Nr. 249 (Die Katze aus dem Weidenbaum). Auch in dieser Sage „weder mit Rütteln noch Schütteln“.

Nr. 255 (Festgemacht). Die beiden ersten Absätze flossen aus Bräuners Curiositäten S. 365. Auch hier findet man in Grimms Nacherzählen puristische Anwandlungen: statt „Officier“ setzen sie „Kriegsmann“, statt „ausserhalb den Aprochen auf- und abspatzirete“ gleich mehrfach „ging … außerhalb den Laufgräben auf und ab“, statt „Commando-Stab“ den „Befehlshaber-Stab“. Außer „General“ sind sonst absichtlich alle Fremdwörter in dieser Sage vermieden.
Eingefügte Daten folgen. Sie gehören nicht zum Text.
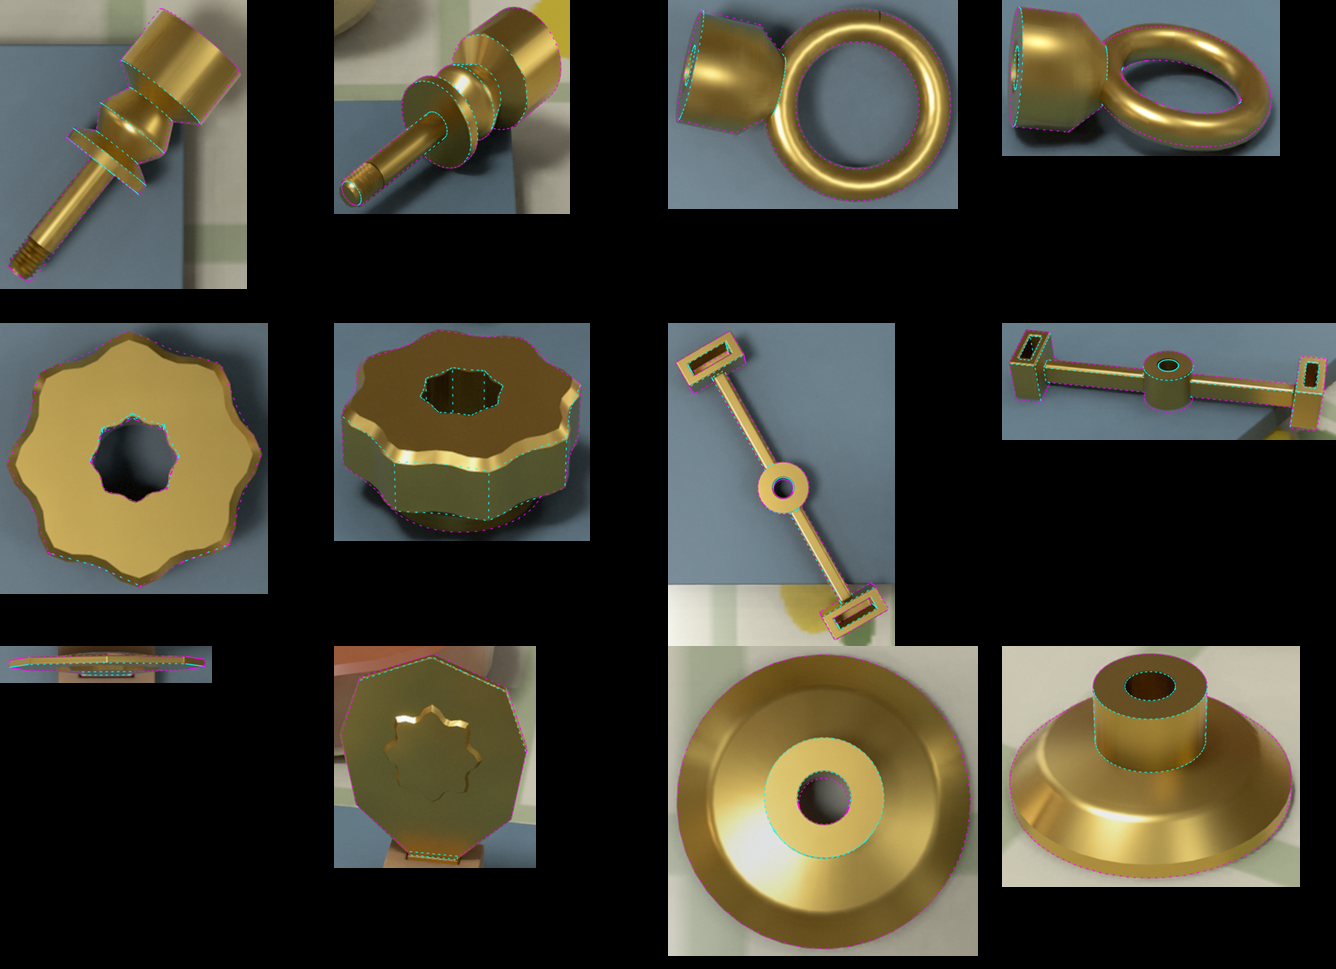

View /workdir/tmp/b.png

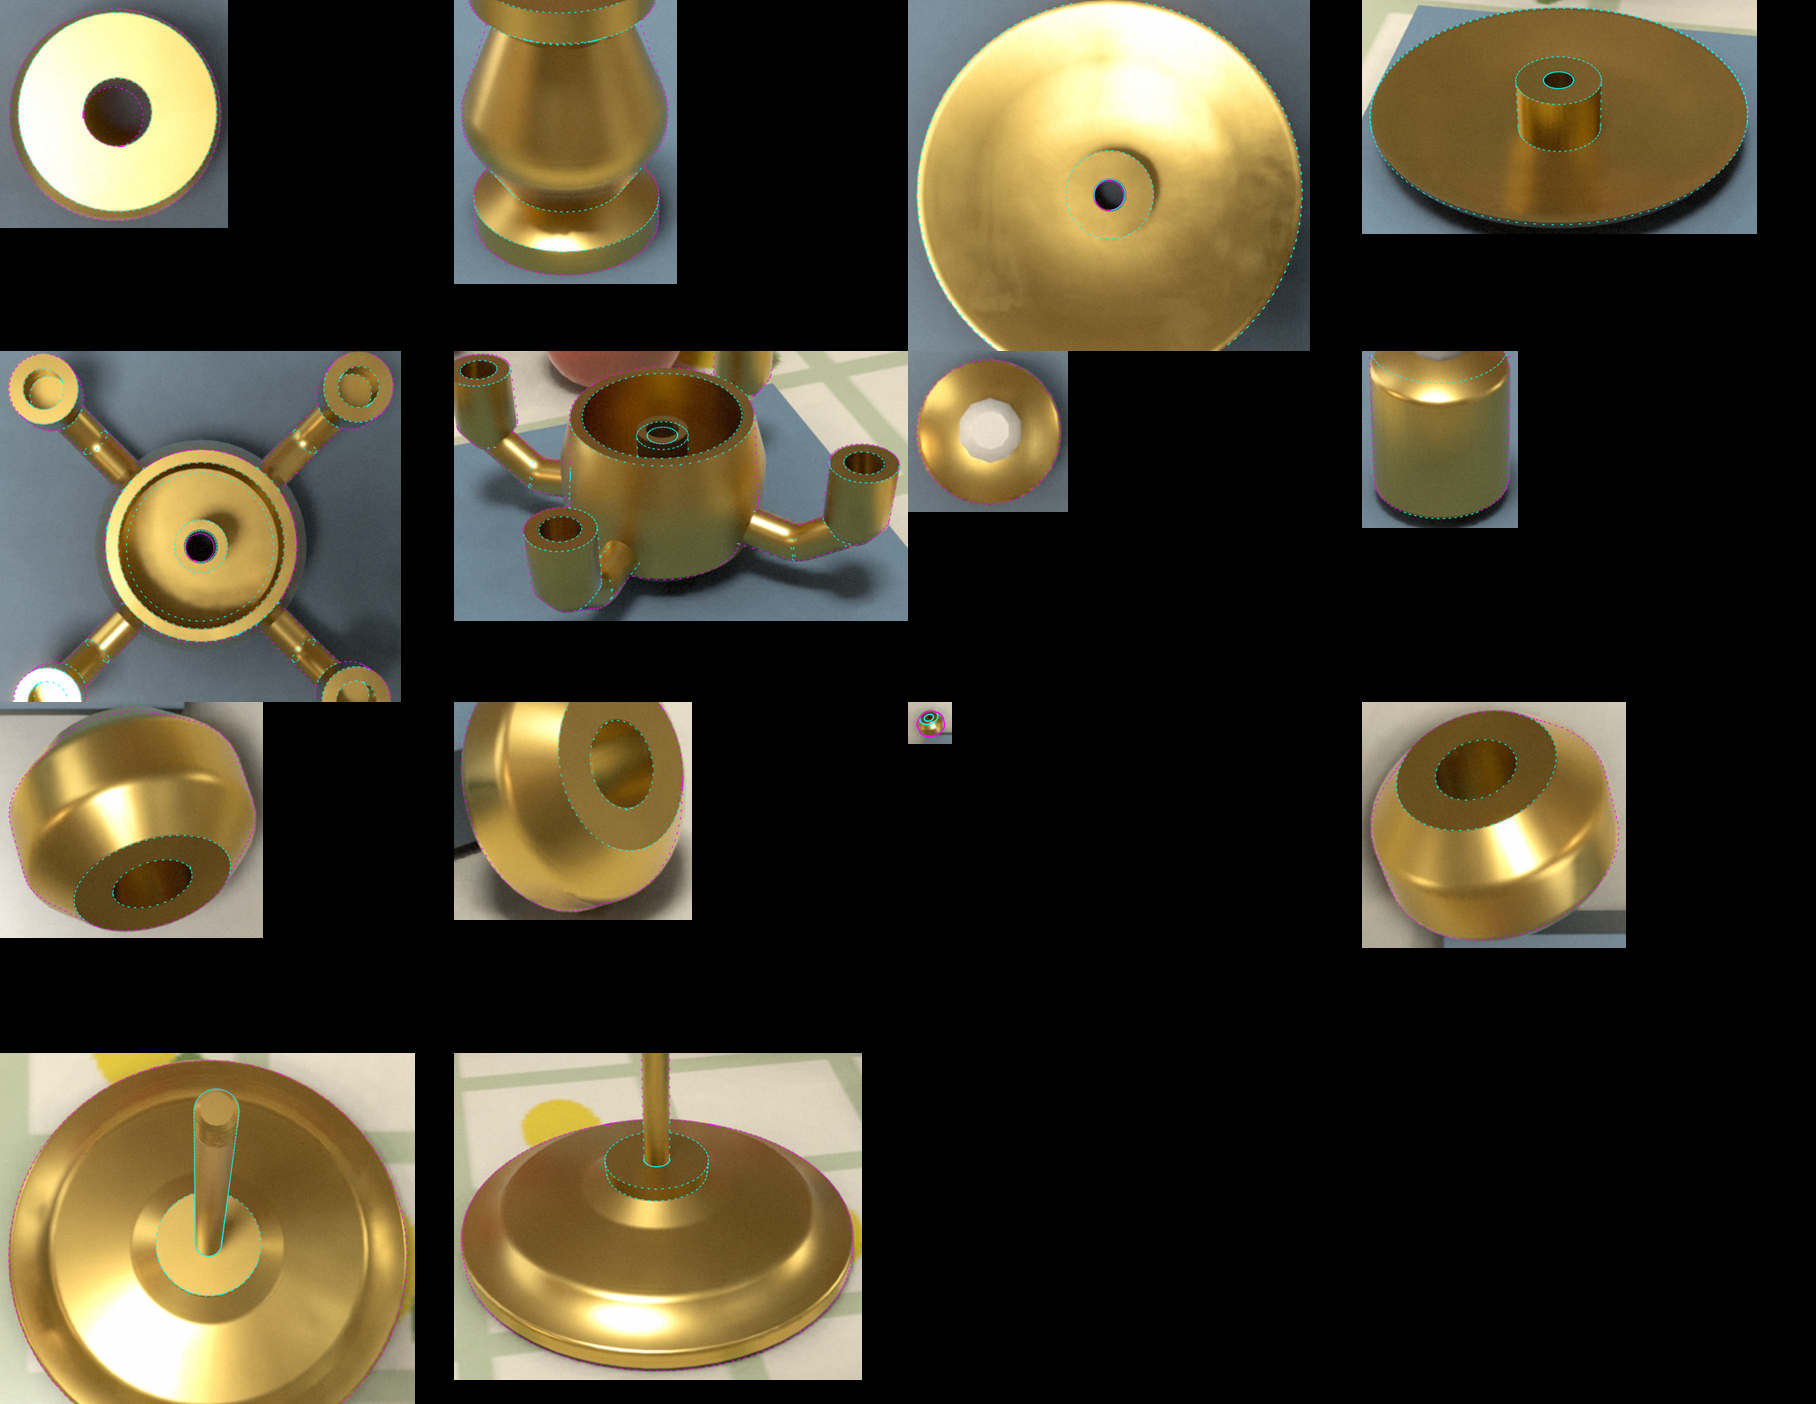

Nr. 266 (Todes-Gespenst). Die Sage lautet nur bei Grimms: „Zu Schwatz und Innsbruck in Tirol läßt sich zur Sterbenszeit ein Gespenst sehen, bald klein, bald groß, wie ein Haus. Zu welchem Fenster es hineinschaut, aus demselben Hause sterben die Leute.“ Sie ist nach zwei Stellen des „Höllischen Proteus“ (1690, S. 419 u. 1044) von Erasmus Francisci gebildet, die ziemlich ähnlich sind, dem Wortlaut nach folgt sie jedoch der ersten Stelle. Nun heißt es in der Quelle, das Gespenst sei „bald klein, = bald groß, und so hoch, wie ein Haus“ – oder: „bald klein, bald groß und Haus-hoch“ gewesen. Dies kommt doch etwas besser heraus als der Grimmsche Text; ihn aber im Sinne der Quelle zu ergänzen, war natürlich nicht angebracht.

Nr. 267 (Frau Berta oder die weiße Frau). Die Sage stützt sich auf eine Reihe von Grimms angegebener älterer Quellen, namentlich auf Erasm. Francisci „Höllischen Proteus“, die erste Quelle aber ist irrtümlich „Joh. Jac. Rohde de celebri spectro, quod vulgo die weiße Frau nominant. Königsberg 1723. 4.“ zitiert: es ist aber eine Königsberger Dissertation von Joh. Christoph Nagel, der „praeside M. Joh. Jac. Rohde“ damit promovierte.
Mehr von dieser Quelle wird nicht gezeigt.